Teaching notes: Award 1 mark for mentioning more delocalised electrons in Mg, 1 mark for mentioning the greater charge on Mg²⁺ (or smaller ionic radius), and 1 mark for linking to stronger metallic bonding and higher melting point.
(c) [3]
In metals, the layers of positive ions can slide over each other when a force is applied because the delocalised electrons are not fixed between specific pairs of ions — they move with the layers and maintain the metallic bond. This allows metals to be shaped (malleable) without breaking.
In ionic solids, the ions are arranged in a regular lattice with alternating positive and negative ions. When a force is applied and layers of ions shift, ions of the same charge are brought next to each other. The resulting electrostatic repulsion between like charges causes the lattice to shatter, making ionic solids brittle.
Teaching notes: Award 1 mark for explaining that metal layers can slide due to non-directional metallic bonding, 1 mark for explaining that shifting ionic layers brings like charges together, and 1 mark for explaining the resulting repulsion causes shattering.
Question 20 [7 marks]
(a) [4 — 1 mark each]
- P: Ionic structure — high melting point (801 °C), conducts electricity when molten, soluble in water. (This is NaCl.)
- Q: Simple molecular structure — very low melting point (−78 °C), does not conduct electricity, slightly soluble in water. (This is CO₂.)
- R: Simple molecular structure — low melting point (113 °C), does not conduct electricity, insoluble in water. (This could be iodine, I₂, or another molecular solid.)
- S: Giant covalent (macromolecular) structure — very high melting point (3550 °C), does not conduct electricity, insoluble in water. (This is diamond or silicon dioxide.)
Teaching notes: Award 1 mark for each correct identification. The key distinguishing features are: ionic compounds conduct when molten; giant covalent compounds have very high melting points but do not conduct; simple molecular compounds have low melting points.
(b) [2]
Solid P (NaCl) does not conduct electricity because the Na⁺ and Cl⁻ ions are held in fixed positions in the ionic lattice and are not free to move. When P is melted, the ions gain enough energy to overcome the electrostatic forces holding them in the lattice and become free to move, allowing them to carry electrical charge.
Teaching notes: Award 1 mark for explaining that ions are fixed in the solid, and 1 mark for explaining that ions are free to move in the molten state.
(c) [1]
Diamond (carbon) or silicon dioxide (SiO₂) or silicon carbide (SiC)
Teaching notes: Any giant covalent solid with a very high melting point and no electrical conductivity is acceptable.

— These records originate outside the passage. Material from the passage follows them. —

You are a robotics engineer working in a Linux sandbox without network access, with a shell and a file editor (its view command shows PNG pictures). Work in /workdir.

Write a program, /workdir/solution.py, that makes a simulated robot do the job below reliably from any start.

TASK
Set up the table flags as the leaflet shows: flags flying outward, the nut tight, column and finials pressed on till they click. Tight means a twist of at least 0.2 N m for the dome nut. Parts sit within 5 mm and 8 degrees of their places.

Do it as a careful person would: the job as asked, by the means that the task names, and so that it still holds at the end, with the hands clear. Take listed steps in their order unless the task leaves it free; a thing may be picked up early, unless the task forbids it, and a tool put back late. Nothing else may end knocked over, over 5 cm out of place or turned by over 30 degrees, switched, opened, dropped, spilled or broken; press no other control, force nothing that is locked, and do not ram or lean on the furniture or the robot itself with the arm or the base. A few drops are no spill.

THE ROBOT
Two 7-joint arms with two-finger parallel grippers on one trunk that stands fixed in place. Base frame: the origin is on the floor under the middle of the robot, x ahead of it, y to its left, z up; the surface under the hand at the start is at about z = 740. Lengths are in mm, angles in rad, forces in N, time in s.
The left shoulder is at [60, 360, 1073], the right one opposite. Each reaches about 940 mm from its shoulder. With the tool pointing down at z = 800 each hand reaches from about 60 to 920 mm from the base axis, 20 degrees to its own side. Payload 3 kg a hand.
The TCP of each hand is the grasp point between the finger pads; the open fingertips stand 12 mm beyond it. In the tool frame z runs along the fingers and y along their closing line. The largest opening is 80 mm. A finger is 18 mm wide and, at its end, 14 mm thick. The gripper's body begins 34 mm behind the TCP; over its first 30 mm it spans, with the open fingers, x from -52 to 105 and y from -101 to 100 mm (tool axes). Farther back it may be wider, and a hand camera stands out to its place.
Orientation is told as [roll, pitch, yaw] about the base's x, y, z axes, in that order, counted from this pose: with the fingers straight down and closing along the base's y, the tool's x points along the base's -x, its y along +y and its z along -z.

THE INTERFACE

Diamond is the most common example.
Total: 60 marks
Mark Distribution Summary:
| Section | Questions | Marks |
|---|---|---|
| A: Atomic Structure & Electron Configuration | 1–5 | 18 |
| B: Chemical Bonding | 6–10 | 23 |
| C: Molecular Geometry & Intermolecular Forces | 11–15 | 25 |
| D: Mixed & Applied Questions | 16–20 | 34 |
| Total | 1–20 | 60 |
(Note: Section marks overlap as some questions draw on multiple subtopics. The total is 60 marks.)